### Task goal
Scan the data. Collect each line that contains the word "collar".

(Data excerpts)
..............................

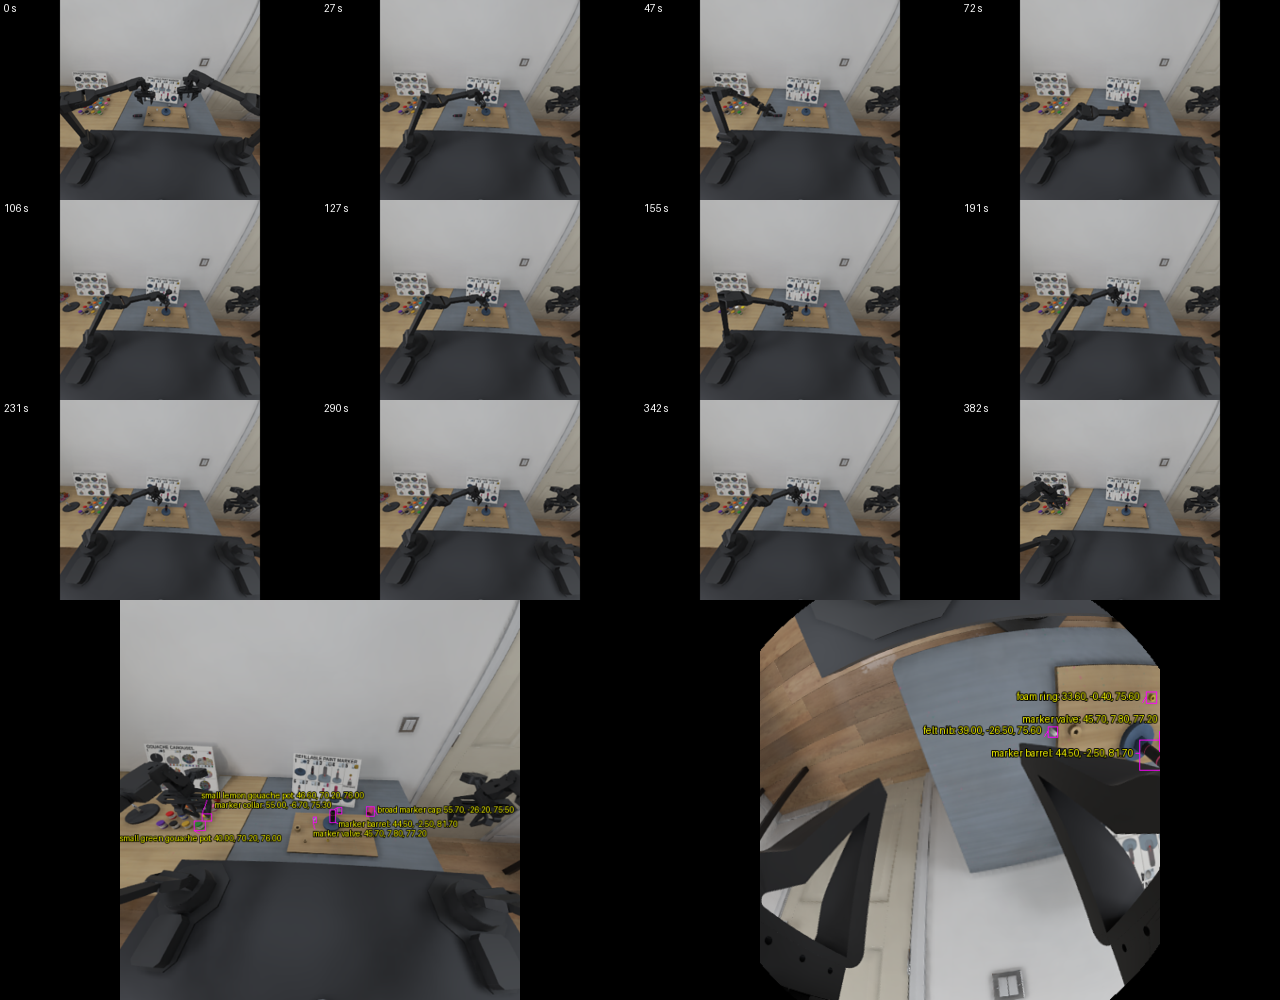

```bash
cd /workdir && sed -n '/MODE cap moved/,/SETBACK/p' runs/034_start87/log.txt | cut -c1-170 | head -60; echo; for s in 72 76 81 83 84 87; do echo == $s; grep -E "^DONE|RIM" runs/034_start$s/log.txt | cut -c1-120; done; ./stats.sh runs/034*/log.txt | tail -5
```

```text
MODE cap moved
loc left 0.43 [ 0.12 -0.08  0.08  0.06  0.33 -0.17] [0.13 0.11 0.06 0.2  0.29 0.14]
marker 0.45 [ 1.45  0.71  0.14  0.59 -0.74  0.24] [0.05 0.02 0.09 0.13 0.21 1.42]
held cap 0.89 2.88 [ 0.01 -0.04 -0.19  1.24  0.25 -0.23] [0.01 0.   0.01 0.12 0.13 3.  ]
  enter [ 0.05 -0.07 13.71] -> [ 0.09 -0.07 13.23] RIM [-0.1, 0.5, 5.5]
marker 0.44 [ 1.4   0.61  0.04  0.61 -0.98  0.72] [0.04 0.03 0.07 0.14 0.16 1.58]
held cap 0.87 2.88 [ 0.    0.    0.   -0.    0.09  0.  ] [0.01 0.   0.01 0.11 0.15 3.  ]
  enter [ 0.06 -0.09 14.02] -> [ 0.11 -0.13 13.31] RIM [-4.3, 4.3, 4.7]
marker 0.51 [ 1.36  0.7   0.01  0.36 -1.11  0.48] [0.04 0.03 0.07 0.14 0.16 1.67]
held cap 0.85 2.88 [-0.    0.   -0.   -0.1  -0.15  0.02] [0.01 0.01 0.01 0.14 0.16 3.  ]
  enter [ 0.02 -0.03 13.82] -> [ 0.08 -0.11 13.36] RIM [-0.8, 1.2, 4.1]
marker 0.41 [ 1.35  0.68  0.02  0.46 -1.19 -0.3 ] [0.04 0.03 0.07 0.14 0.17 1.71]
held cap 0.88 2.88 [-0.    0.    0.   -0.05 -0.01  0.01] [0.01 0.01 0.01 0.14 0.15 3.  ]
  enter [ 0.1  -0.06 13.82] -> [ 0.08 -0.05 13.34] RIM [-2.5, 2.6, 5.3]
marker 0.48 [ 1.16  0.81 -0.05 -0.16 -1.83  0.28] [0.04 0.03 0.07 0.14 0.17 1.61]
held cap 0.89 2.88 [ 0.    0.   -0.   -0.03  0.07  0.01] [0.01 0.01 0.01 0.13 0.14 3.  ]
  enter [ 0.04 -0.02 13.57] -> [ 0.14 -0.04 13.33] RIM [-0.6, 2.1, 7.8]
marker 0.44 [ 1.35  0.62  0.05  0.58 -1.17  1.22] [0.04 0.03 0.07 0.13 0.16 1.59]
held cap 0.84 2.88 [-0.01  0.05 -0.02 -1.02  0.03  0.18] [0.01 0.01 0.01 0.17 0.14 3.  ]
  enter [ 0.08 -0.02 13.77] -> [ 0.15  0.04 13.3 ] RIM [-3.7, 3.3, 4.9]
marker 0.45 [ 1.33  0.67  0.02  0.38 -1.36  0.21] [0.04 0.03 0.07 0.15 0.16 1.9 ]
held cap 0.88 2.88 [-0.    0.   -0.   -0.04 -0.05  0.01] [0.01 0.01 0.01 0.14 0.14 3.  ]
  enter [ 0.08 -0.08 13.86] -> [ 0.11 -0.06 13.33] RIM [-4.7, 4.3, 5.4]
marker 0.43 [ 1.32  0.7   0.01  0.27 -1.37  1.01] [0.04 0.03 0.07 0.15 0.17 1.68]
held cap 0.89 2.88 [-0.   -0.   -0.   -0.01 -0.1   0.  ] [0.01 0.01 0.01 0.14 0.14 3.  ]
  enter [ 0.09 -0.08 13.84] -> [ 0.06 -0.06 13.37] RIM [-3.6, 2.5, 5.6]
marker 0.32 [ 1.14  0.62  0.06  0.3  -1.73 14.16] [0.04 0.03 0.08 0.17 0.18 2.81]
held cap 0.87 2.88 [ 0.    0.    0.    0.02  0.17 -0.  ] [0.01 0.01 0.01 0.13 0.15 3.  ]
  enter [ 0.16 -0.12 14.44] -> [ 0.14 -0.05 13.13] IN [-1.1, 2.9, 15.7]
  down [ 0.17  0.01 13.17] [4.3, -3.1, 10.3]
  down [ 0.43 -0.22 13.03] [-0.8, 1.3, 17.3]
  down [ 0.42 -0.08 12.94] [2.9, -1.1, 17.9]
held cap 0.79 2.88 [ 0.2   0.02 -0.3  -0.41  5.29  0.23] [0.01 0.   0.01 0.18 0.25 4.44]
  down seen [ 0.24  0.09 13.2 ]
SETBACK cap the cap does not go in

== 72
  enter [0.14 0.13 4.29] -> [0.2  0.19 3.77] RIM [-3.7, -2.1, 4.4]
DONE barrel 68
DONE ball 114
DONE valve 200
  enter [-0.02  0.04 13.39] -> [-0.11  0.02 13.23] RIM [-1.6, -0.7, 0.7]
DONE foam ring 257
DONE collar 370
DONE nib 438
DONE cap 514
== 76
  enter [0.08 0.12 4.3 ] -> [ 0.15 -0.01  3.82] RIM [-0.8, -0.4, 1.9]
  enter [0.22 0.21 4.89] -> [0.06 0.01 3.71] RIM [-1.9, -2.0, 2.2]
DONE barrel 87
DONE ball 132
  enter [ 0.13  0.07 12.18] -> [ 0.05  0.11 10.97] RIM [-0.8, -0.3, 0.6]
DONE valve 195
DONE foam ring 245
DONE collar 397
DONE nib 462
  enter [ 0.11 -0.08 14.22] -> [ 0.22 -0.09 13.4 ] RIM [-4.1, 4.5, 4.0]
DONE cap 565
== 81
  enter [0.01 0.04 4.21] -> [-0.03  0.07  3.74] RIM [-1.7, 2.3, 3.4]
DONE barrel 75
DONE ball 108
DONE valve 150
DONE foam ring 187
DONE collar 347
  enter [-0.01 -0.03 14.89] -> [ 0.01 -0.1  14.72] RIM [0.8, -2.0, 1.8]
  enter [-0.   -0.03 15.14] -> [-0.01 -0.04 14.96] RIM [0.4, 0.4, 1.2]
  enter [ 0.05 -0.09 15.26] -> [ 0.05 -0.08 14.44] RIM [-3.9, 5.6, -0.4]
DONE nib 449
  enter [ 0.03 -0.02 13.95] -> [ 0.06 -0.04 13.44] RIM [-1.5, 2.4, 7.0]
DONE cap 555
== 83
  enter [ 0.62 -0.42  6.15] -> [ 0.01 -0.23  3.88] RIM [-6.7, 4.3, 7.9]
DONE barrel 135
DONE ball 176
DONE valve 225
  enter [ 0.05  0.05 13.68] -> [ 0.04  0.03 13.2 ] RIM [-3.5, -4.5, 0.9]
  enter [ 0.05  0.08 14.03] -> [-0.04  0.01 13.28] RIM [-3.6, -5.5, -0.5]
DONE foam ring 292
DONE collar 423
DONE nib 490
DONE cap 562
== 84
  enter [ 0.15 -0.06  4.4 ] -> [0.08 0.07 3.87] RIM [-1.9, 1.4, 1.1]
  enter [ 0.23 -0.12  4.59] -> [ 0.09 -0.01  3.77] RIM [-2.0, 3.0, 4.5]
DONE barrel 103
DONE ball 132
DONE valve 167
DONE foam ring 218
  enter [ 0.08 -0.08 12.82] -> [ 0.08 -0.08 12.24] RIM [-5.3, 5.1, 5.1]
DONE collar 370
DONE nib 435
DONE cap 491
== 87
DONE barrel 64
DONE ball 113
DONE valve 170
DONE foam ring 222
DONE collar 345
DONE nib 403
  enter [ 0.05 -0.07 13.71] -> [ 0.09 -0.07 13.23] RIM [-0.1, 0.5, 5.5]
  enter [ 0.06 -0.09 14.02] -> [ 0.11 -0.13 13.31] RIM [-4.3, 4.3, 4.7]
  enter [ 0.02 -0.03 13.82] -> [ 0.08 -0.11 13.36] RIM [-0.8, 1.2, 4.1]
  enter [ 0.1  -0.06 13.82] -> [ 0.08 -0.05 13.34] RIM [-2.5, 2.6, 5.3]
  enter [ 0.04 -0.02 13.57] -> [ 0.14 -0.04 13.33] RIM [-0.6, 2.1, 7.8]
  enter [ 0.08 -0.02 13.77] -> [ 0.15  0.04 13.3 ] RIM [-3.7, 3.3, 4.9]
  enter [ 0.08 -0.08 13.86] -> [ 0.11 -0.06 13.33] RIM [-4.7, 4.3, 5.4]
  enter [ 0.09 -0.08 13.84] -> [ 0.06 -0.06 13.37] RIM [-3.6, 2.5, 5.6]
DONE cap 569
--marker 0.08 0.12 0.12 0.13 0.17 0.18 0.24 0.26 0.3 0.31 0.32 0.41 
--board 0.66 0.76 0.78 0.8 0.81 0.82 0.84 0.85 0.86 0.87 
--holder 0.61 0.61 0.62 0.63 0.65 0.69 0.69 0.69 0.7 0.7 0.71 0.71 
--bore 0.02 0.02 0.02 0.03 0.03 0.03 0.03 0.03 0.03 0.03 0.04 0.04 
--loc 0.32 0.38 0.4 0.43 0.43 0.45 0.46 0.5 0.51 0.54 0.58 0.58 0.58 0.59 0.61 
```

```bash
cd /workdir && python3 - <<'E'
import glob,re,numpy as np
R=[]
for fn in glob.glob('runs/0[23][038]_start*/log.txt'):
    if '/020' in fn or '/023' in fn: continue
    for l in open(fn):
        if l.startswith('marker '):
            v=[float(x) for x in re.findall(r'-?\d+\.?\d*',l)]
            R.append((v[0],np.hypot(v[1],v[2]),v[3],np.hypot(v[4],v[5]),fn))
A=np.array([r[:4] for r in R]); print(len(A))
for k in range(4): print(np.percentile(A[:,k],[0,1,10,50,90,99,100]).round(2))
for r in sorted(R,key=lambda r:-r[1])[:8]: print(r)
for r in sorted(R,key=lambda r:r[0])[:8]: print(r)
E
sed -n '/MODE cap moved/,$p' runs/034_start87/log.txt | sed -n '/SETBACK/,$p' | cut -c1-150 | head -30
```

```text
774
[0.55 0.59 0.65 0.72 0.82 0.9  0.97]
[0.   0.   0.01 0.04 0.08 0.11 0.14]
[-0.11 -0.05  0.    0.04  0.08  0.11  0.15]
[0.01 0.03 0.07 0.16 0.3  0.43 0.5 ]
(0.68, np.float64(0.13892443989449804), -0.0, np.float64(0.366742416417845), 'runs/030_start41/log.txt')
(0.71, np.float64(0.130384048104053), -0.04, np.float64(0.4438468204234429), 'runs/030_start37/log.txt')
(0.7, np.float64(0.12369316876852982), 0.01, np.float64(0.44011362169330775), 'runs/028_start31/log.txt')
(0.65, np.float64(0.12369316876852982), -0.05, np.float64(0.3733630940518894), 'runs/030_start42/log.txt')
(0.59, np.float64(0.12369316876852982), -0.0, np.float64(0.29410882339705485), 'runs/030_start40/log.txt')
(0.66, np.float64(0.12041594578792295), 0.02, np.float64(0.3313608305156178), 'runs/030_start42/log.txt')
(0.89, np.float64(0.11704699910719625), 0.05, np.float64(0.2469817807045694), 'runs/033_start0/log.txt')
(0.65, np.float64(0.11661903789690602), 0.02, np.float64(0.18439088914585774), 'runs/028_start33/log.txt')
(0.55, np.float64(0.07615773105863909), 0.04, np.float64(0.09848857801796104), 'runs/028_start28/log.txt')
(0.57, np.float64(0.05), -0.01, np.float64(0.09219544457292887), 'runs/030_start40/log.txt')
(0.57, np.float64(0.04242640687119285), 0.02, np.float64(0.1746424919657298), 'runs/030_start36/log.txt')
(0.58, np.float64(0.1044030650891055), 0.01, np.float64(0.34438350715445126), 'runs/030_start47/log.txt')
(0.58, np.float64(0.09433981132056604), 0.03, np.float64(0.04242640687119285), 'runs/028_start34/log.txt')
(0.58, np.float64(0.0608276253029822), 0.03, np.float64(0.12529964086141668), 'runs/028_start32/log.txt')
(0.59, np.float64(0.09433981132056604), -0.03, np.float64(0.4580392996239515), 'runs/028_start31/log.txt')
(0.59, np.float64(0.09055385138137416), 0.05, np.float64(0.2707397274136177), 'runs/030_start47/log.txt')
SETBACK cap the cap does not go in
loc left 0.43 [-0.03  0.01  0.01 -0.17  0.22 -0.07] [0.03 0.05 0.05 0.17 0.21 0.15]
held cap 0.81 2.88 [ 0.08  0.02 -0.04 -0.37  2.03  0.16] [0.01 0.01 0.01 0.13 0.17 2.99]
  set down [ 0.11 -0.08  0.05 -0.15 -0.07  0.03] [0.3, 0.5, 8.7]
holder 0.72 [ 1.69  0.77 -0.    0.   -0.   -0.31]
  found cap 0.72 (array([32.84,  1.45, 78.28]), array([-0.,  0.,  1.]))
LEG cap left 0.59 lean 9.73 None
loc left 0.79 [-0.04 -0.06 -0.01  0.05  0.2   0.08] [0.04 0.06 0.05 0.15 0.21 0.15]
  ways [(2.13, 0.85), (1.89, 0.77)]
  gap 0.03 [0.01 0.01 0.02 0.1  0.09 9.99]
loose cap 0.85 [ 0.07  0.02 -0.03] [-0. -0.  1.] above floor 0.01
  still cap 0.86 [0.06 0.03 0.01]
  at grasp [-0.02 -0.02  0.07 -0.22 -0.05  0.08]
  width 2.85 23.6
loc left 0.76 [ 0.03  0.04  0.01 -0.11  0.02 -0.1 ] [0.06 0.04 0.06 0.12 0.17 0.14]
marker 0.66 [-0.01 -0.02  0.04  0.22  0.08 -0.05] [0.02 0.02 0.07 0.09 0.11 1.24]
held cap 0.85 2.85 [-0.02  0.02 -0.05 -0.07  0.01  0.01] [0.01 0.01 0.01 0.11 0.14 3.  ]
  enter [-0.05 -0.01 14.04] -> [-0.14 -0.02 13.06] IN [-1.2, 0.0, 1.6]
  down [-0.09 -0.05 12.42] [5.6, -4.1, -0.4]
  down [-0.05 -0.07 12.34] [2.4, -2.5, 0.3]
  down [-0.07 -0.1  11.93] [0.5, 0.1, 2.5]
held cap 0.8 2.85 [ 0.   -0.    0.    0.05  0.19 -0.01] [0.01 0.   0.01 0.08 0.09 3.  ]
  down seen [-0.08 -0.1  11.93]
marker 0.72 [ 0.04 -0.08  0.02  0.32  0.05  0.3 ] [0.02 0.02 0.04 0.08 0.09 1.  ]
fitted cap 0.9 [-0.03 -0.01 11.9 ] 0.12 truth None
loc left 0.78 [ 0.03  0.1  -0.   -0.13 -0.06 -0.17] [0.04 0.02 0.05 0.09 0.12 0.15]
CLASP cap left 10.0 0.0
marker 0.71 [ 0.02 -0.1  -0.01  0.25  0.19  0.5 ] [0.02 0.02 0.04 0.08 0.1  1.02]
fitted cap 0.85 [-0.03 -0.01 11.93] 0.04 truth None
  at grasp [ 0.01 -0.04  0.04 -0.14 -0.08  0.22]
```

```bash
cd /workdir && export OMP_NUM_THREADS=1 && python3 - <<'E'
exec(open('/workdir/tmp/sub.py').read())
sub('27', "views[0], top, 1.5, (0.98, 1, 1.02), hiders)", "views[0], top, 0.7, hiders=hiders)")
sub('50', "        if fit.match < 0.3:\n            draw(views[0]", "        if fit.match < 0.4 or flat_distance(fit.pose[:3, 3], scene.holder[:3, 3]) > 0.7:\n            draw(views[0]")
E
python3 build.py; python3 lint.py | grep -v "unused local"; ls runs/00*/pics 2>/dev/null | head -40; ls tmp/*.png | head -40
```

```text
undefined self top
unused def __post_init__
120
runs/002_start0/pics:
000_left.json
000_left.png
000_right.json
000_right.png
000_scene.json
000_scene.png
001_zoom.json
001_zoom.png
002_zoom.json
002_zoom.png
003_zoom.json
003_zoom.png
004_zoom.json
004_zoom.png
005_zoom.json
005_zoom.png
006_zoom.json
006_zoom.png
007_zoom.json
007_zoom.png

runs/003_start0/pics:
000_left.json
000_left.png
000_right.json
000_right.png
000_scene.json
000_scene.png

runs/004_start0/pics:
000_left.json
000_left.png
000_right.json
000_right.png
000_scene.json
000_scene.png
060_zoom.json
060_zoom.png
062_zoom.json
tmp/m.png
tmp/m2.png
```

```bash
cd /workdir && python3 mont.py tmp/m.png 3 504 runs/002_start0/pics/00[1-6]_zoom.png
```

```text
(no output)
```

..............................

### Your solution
DONE collar 370
DONE collar 397
DONE collar 347
DONE collar 423
DONE collar 370
DONE collar 345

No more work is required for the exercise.